According to the Australian Digital Health Agency (ADHA), the controversial My Health Record system now holds 31 million clinical documents and in excess of 1.3 billion Medicare documents.
When the system was launched, there were concerns about the security of the data, but many who chose to participate in My Health Record may not have been aware of the information that is being targeted by hackers.
According to data from the Office of the Australian Information Commissioner, private health providers have been consistently at the top of the Notifiable Data breaches quarterly reports, meaning hackers are very interested in accessing health records.
Also some Victorian hospitals went into lockdown and surgeries were cancelled after a cyber attack earlier this week.
Now new research has uncovered the specific data that can be leaked through health record breaches and what can be done with it.
Michigan State University and Johns Hopkins University are the first to uncover the specific data leaked through hospital breaches.
“The major story we heard from victims was how compromised, sensitive information caused financial or reputation loss,” said John Jiang, the lead author of the study.
According to the research, a criminal might be able to apply for a credit card using the information obtained through a breach of health records.
Until now, researchers have not been able to classify the kind or amount of public health information leaked through breaches, thereby never getting an accurate picture of breadth or consequences.
To uncover what specific information was exposed, the researchers classified data into three categories:
- demographic, such as names, email addresses and other personal identifiers;
- service or financial information, which included service date, billing amount, payment information;
- medical information, such as diagnoses or treatment.
“Within medical information, we classified information related to substance abuse, HIV, sexually transmitted diseases, mental health and cancer as sensitive medical information because of their substantial implications for privacy,” Dr Jiang said.
Over 70 per cent of the breaches compromised sensitive demographic or financial data that could lead to identity theft or financial fraud.
“Without understanding what the enemy wants, we cannot win the battle,” said report co-author Ge Bai said.

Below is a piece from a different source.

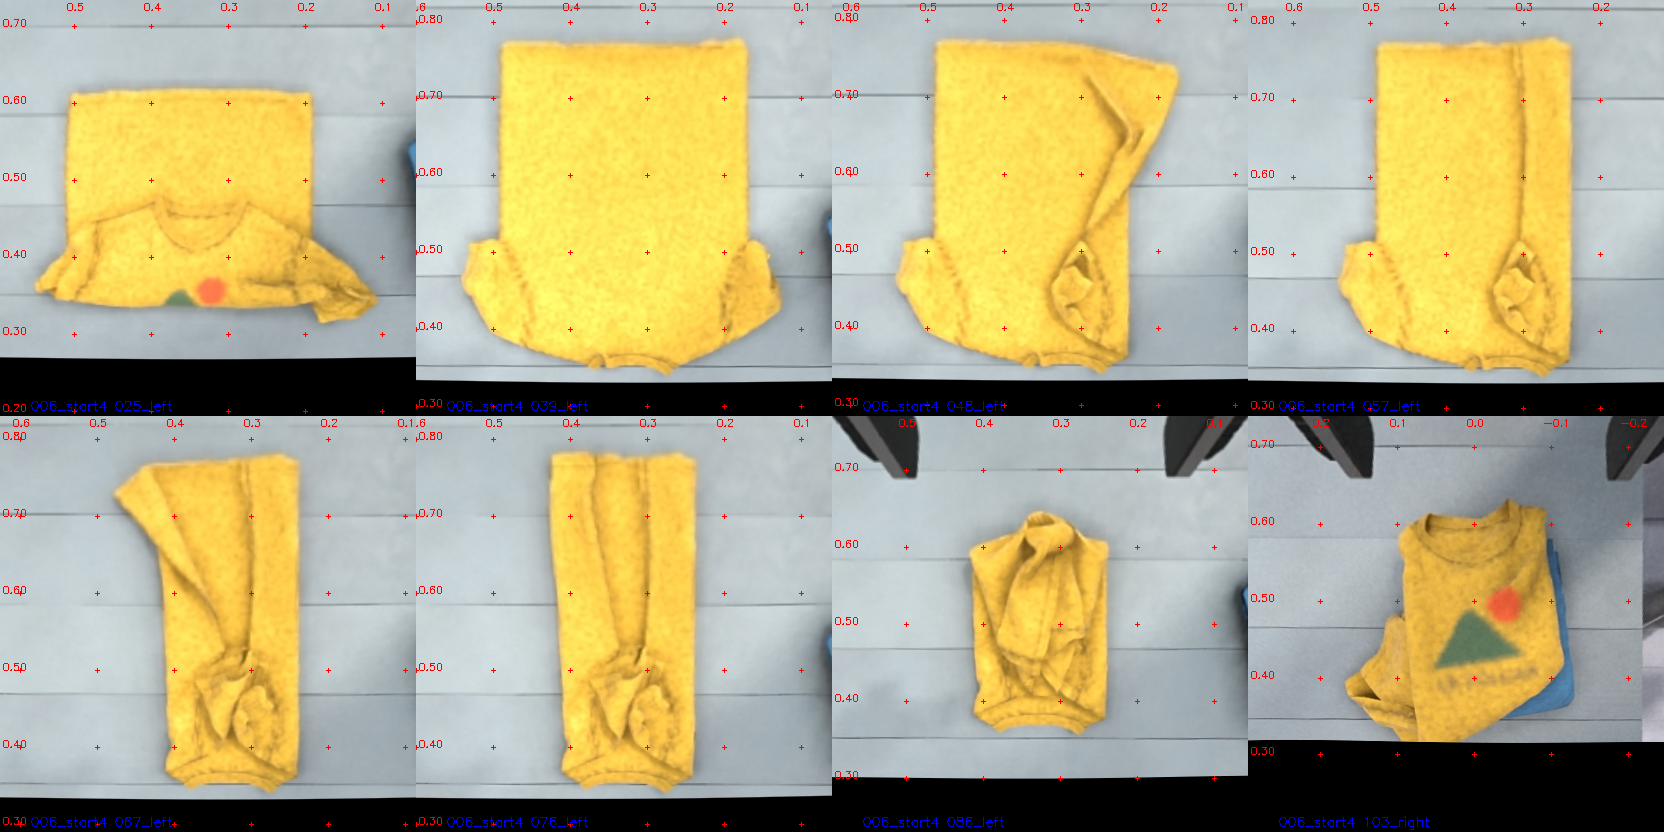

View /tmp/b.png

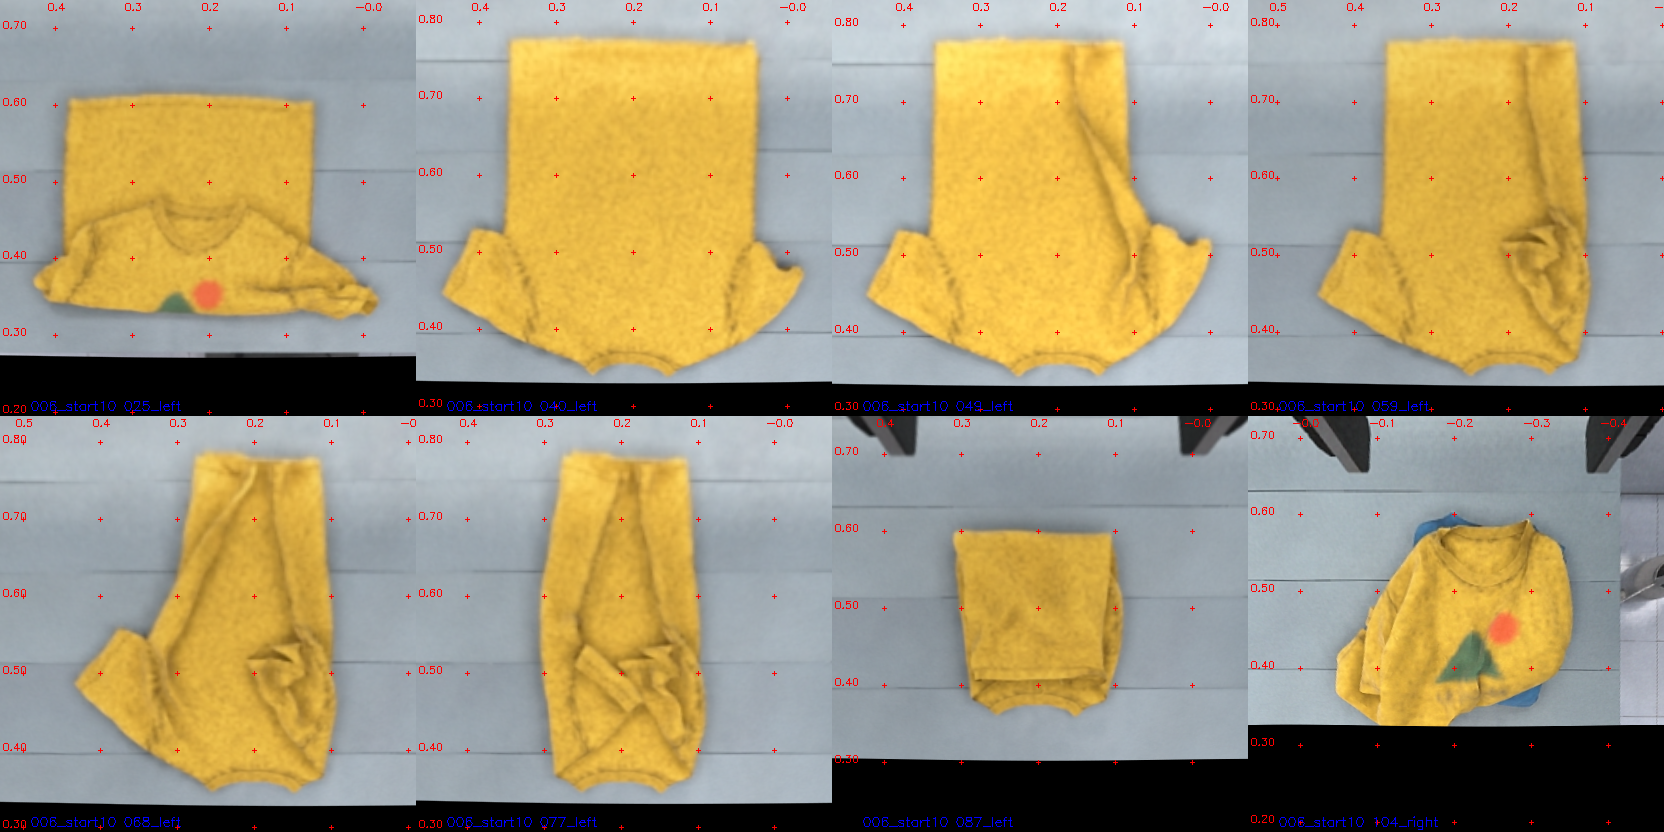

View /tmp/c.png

“By knowing the specific information hackers are after, we can ramp up efforts to protect patient information.”
Dr Jiang said hospitals and other healthcare providers could effectively reduce data breach risks by focusing on securing information if they have limited resources. For example, implementing separate systems to store and communicate sensitive demographic and financial information.
Are you a part of the My Health Record system? Are you worried that your personal health information could be stolen or hacked?